And there were more claims that we have fact-checked before: on NAFTA, NATO, hacking, Iraq and more.

Note to Readers: Staff writer D’Angelo Gore was at the debate at the University of Nevada, Las Vegas. This story was written by Gore with the help of the entire staff, based in the Philadelphia and Washington, D.C., areas.


Voter Fraud

Trump defended his recent claims about rampant voter fraud by citing a Pew Charitable Trust report that found millions of people whose voter registrations contained errors. But that’s not evidence of voter fraud, nor does the report allege wrongdoing. Rather, the Pew report said that it is evidence of the need to upgrade voter registration systems.

In fact, numerous voting experts told us that in-person voter fraud is rare.

In light of Trump’s recent comments about a “rigged” election process, Wallace asked Trump if he would accept the results of the election. Trump responded that he would ” look at it at the time.” Trump then went on to cite the Pew report as evidence of voter fraud.

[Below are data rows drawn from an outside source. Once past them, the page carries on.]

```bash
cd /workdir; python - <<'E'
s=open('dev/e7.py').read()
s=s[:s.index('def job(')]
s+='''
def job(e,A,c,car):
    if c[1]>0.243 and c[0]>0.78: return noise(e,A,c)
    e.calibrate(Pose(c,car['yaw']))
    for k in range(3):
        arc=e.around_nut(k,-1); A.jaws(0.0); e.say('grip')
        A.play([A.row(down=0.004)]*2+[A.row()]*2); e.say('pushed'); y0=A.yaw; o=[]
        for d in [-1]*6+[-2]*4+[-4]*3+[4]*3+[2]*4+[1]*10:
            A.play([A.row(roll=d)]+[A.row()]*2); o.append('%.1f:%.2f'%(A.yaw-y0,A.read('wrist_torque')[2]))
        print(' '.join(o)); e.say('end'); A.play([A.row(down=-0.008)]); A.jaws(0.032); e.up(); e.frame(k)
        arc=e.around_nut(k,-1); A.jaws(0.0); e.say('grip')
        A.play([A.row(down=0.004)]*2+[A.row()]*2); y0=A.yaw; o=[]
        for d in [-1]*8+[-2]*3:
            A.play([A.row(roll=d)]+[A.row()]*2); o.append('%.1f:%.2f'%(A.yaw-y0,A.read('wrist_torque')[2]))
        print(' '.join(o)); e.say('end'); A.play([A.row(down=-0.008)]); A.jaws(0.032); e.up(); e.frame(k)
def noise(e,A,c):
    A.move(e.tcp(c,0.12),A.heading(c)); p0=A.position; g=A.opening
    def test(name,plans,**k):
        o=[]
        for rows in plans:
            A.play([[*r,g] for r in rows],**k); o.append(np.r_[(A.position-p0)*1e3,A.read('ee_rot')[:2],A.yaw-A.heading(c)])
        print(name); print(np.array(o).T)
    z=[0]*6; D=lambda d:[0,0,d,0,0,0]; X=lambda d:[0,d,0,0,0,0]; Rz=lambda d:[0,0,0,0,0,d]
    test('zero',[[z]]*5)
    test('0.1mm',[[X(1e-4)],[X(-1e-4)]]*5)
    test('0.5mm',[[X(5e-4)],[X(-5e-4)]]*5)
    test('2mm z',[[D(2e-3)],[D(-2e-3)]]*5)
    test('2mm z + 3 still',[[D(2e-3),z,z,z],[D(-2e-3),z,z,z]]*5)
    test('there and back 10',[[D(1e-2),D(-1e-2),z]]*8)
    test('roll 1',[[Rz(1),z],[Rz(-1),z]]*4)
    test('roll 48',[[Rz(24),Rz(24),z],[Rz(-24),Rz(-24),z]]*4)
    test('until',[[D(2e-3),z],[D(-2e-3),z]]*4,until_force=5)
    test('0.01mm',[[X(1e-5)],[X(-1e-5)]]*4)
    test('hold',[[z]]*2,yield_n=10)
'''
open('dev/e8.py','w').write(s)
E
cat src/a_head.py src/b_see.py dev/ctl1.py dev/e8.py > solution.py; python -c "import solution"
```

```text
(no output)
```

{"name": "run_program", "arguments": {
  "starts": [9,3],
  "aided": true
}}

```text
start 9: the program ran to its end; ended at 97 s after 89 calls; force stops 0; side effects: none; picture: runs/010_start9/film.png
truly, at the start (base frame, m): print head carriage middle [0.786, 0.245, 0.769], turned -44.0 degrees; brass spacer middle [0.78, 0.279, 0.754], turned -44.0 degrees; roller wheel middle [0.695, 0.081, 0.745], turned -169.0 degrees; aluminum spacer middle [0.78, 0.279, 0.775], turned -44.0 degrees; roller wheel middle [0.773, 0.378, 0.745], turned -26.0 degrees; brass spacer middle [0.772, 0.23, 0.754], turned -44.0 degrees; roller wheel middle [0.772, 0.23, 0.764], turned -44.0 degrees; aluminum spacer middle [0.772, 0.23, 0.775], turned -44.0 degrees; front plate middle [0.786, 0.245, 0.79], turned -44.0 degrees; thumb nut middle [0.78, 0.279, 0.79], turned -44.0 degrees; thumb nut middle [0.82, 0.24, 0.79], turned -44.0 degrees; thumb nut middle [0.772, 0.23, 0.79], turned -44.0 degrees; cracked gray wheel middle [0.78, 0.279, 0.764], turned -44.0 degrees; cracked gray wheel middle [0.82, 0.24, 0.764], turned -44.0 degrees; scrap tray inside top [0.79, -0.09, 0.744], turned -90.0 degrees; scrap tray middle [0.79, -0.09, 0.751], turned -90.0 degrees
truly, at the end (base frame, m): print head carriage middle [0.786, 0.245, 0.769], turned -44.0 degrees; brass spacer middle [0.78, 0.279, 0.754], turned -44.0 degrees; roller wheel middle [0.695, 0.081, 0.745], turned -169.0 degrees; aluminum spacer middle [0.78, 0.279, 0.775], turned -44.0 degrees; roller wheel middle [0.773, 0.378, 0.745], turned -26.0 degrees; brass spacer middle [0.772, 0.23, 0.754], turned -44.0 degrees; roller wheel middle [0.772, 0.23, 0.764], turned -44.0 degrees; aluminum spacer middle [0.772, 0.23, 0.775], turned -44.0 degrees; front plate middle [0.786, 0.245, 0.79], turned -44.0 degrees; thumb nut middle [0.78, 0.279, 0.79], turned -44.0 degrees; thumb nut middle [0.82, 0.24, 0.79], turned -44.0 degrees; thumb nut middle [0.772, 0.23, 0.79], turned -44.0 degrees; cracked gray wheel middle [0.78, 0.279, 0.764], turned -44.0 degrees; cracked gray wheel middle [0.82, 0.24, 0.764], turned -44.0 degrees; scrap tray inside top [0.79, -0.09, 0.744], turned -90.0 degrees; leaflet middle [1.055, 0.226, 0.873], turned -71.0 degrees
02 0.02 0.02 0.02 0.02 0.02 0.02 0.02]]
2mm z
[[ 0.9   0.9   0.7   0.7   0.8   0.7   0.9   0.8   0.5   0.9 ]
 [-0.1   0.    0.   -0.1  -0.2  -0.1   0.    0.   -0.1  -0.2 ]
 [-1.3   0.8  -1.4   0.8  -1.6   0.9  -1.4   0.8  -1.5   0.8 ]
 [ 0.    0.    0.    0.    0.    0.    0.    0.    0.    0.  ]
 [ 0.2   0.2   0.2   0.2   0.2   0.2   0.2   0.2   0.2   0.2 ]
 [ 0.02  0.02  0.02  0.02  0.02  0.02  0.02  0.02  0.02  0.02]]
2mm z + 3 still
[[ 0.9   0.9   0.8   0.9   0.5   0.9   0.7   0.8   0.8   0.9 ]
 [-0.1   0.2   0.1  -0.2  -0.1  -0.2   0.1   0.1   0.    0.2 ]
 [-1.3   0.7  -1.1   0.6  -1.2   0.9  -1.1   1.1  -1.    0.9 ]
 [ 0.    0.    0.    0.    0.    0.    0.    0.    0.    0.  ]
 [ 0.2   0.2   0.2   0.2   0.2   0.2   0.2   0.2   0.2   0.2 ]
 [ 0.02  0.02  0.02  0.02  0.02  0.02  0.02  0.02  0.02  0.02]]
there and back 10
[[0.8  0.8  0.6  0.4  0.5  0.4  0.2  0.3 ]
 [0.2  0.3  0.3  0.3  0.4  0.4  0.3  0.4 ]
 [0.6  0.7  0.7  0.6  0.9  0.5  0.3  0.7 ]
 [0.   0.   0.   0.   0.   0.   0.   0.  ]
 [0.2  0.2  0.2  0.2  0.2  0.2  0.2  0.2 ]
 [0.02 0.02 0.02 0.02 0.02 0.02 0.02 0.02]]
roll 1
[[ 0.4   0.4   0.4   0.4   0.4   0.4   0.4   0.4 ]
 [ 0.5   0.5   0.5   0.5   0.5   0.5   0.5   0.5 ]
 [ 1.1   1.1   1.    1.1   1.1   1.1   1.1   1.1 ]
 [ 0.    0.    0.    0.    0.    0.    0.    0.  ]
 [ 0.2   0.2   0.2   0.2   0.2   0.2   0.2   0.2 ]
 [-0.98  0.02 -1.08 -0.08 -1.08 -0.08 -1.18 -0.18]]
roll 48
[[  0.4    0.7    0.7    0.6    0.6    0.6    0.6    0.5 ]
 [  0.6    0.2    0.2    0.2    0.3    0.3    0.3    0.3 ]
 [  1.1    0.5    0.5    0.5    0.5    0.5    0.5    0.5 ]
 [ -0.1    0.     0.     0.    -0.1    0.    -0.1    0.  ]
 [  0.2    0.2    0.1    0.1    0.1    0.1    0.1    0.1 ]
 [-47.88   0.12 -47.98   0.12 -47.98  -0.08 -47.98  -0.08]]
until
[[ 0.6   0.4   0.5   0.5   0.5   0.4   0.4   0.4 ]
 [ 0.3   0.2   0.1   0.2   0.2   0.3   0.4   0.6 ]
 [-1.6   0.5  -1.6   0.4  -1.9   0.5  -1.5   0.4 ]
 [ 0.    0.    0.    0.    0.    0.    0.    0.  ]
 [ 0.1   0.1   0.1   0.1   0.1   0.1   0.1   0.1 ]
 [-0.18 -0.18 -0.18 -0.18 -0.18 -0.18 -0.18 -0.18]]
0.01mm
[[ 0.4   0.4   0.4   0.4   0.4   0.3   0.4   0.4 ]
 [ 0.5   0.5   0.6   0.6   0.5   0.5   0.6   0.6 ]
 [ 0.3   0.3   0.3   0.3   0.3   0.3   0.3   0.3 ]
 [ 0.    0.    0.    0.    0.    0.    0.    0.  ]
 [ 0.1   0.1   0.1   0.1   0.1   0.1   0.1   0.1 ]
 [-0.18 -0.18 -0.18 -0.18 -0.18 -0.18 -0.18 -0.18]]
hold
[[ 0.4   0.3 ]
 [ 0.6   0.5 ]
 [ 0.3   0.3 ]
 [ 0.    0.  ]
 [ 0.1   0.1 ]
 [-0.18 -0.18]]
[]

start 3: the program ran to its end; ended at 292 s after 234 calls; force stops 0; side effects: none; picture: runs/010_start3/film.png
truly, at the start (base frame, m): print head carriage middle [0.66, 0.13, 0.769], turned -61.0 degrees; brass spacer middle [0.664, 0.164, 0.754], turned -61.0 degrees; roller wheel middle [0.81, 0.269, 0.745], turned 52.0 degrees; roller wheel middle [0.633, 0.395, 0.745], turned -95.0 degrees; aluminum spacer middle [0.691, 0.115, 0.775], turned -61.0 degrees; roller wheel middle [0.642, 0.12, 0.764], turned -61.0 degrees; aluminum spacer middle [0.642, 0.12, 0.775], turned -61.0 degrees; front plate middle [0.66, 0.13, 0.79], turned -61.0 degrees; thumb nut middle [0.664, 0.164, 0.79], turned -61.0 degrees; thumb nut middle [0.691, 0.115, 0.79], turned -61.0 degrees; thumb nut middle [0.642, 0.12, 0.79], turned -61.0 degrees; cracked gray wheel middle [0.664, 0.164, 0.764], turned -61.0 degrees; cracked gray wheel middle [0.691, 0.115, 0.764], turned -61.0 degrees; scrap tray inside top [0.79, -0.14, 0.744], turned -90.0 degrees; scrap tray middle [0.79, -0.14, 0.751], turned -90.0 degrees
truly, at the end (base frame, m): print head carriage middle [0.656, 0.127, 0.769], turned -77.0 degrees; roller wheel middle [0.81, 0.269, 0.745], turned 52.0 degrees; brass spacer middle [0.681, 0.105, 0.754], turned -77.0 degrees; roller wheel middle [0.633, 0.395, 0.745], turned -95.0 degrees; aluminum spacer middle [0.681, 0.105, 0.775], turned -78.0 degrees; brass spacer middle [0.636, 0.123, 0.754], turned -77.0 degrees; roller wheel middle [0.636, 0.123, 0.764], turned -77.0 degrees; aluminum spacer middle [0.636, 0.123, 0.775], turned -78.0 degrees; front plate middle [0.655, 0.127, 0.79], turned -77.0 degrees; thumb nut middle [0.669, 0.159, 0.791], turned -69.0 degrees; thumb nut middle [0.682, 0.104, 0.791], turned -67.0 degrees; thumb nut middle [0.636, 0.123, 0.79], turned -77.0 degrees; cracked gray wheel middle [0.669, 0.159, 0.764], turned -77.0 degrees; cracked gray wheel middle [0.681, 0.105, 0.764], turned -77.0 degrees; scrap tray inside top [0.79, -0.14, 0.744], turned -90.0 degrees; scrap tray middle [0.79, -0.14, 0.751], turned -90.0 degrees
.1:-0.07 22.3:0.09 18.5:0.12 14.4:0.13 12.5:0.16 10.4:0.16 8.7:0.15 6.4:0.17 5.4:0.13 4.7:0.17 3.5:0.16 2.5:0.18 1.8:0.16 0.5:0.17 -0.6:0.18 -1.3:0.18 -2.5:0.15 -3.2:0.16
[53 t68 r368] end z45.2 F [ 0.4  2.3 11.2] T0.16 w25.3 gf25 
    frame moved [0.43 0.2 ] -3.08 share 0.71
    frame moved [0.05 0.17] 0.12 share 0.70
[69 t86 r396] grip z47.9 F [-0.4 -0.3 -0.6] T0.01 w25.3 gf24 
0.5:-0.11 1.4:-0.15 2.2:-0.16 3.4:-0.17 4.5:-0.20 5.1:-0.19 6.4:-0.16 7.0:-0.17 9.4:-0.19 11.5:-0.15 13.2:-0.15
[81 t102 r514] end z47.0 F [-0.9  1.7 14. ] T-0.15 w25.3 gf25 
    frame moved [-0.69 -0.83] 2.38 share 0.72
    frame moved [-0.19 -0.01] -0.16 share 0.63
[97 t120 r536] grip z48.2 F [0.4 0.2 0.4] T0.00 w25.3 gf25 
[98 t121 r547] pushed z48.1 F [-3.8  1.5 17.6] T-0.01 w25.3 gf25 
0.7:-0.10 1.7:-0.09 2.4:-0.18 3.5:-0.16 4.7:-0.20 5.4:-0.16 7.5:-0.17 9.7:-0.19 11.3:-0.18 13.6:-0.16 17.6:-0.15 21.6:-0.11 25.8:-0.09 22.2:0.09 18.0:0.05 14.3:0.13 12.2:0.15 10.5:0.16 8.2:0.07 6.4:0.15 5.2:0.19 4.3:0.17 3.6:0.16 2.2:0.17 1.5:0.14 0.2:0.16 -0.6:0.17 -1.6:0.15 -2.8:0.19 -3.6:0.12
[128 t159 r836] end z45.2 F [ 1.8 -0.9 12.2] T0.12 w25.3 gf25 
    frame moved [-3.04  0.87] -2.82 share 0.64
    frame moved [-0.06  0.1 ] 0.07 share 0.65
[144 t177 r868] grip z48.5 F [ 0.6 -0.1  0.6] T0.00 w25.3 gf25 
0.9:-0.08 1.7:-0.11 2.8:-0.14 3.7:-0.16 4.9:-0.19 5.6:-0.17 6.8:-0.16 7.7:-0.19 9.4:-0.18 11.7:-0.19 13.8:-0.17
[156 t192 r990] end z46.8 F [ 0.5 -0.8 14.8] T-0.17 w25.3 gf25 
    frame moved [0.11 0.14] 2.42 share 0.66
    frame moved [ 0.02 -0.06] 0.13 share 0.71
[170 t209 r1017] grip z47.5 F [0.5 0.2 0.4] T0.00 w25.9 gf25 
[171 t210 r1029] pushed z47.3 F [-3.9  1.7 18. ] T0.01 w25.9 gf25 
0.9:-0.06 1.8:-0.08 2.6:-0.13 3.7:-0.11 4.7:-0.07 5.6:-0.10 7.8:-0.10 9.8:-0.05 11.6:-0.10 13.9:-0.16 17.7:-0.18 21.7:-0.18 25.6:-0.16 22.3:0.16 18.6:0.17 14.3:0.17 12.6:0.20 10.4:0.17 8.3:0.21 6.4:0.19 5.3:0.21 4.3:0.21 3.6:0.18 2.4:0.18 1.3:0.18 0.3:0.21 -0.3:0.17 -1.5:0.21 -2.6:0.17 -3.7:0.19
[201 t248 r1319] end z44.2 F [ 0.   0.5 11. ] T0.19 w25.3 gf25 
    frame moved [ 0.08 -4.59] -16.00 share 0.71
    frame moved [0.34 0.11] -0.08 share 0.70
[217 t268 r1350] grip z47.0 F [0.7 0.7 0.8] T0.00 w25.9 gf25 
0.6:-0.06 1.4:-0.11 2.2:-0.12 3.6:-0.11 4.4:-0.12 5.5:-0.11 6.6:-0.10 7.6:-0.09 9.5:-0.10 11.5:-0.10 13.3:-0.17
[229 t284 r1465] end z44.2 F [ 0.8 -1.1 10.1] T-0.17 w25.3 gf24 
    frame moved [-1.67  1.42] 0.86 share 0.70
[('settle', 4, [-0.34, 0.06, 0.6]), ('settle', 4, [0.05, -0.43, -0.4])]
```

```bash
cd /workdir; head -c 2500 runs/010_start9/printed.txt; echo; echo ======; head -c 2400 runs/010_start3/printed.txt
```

Trump: If you look at your voter rolls, you will see millions of people that are registered to vote, millions. This isn’t coming from me, it’s coming from Pew report and other places. Millions of people that are registered to vote, that shouldn’t be registered to vote.

In a speech in Wisconsin on Oct. 17, Trump cited the same report as evidence that “people that have died 10 years ago are still voting.” That’s not what the report says.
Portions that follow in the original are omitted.